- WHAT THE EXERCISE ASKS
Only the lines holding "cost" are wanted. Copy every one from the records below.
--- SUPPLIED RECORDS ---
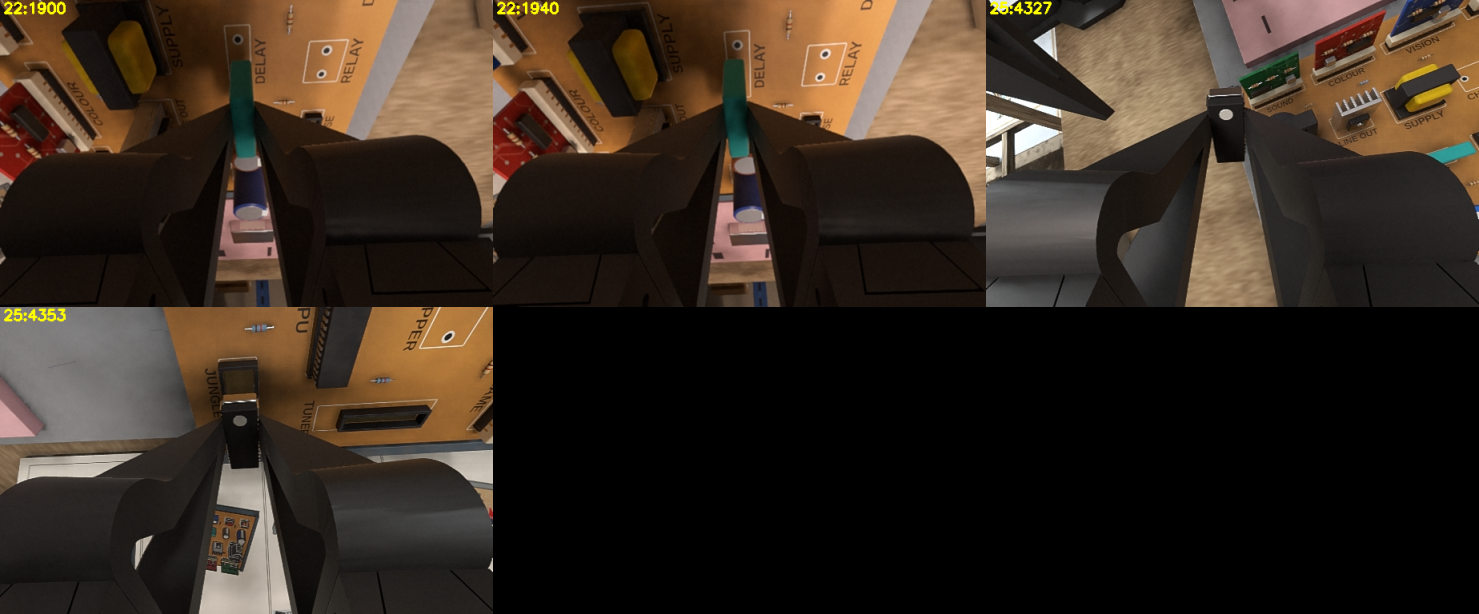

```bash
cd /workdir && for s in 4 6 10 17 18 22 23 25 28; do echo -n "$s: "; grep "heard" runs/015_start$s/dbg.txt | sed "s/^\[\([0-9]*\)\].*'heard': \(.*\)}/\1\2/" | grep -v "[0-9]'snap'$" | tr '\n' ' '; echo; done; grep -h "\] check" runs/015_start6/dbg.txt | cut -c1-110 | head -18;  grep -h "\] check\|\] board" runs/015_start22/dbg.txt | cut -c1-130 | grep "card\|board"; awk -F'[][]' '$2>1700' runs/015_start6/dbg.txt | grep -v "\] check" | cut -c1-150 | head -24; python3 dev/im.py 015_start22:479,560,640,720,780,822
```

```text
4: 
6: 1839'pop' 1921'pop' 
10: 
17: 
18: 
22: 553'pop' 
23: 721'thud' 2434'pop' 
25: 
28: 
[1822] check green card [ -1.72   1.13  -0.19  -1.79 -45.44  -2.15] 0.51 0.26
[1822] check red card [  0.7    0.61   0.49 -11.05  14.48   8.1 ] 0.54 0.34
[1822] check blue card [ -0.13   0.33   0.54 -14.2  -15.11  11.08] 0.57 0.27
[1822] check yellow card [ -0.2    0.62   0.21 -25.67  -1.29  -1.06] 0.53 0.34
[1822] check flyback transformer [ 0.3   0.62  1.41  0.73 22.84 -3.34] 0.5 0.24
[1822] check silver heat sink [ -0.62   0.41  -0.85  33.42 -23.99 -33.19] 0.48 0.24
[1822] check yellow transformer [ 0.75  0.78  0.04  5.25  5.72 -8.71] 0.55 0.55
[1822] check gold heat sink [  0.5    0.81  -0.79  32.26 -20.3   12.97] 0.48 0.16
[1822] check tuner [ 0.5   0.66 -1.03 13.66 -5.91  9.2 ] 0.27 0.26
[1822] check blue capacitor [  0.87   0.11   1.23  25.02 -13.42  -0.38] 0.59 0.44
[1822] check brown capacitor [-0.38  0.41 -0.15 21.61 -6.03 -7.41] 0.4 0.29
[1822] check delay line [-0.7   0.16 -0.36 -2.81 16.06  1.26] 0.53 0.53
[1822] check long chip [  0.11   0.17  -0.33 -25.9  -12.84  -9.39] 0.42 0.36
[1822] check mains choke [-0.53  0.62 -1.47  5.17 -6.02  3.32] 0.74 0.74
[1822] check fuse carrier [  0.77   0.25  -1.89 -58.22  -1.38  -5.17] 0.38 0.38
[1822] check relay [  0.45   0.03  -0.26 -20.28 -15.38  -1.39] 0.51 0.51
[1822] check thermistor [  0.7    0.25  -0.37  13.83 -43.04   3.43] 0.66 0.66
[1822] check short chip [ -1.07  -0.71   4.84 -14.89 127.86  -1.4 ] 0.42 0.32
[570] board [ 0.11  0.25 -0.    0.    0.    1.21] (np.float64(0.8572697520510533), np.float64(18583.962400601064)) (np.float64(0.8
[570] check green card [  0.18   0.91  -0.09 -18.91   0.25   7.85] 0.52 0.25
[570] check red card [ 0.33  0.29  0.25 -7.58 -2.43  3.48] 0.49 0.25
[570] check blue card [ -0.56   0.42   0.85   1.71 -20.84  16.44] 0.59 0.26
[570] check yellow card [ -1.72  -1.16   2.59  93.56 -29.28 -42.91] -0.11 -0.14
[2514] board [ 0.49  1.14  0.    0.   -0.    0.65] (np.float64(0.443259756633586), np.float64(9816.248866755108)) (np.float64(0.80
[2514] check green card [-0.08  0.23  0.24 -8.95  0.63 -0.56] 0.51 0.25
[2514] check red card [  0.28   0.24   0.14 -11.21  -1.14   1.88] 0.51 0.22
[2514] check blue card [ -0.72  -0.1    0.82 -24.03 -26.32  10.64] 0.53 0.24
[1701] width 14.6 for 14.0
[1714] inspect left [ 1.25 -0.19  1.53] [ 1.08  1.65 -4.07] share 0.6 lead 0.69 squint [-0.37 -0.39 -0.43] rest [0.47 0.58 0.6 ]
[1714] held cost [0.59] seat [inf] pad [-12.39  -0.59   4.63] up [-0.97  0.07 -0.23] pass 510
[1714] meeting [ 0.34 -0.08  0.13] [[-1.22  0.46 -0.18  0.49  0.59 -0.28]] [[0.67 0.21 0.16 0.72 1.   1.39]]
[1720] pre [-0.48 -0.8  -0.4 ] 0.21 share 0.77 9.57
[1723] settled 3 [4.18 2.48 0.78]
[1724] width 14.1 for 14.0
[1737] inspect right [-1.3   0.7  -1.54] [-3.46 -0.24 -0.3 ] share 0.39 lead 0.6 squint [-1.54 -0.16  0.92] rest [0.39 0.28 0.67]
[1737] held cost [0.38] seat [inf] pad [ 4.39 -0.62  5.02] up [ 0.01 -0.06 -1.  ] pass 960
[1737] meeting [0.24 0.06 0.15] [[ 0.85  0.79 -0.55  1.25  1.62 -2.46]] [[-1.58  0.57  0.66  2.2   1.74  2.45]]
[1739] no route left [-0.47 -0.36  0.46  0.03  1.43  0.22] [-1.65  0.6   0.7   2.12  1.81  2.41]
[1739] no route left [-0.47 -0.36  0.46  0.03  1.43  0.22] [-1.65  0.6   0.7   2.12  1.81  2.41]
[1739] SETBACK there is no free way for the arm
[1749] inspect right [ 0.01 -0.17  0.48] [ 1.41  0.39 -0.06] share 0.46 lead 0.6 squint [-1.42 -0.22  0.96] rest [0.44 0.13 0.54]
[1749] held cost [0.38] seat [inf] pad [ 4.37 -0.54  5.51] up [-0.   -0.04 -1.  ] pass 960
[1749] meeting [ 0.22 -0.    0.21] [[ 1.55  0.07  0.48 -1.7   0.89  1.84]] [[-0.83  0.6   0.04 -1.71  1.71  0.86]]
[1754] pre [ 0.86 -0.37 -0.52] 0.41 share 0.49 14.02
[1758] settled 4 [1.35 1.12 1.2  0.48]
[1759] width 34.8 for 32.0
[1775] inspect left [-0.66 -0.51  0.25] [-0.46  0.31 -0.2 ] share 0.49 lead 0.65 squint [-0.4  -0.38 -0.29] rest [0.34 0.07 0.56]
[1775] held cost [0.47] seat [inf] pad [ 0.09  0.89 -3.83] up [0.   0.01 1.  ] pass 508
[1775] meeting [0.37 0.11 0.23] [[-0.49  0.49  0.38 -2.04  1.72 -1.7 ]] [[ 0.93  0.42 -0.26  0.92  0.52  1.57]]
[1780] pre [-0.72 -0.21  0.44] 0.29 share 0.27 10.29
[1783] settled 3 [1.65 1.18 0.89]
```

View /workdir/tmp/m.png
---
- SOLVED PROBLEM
[1714] held cost [0.59] seat [inf] pad [-12.39  -0.59   4.63] up [-0.97  0.07 -0.23] pass 510
[1737] held cost [0.38] seat [inf] pad [ 4.39 -0.62  5.02] up [ 0.01 -0.06 -1.  ] pass 960
[1749] held cost [0.38] seat [inf] pad [ 4.37 -0.54  5.51] up [-0.   -0.04 -1.  ] pass 960
[1775] held cost [0.47] seat [inf] pad [ 0.09  0.89 -3.83] up [0.   0.01 1.  ] pass 508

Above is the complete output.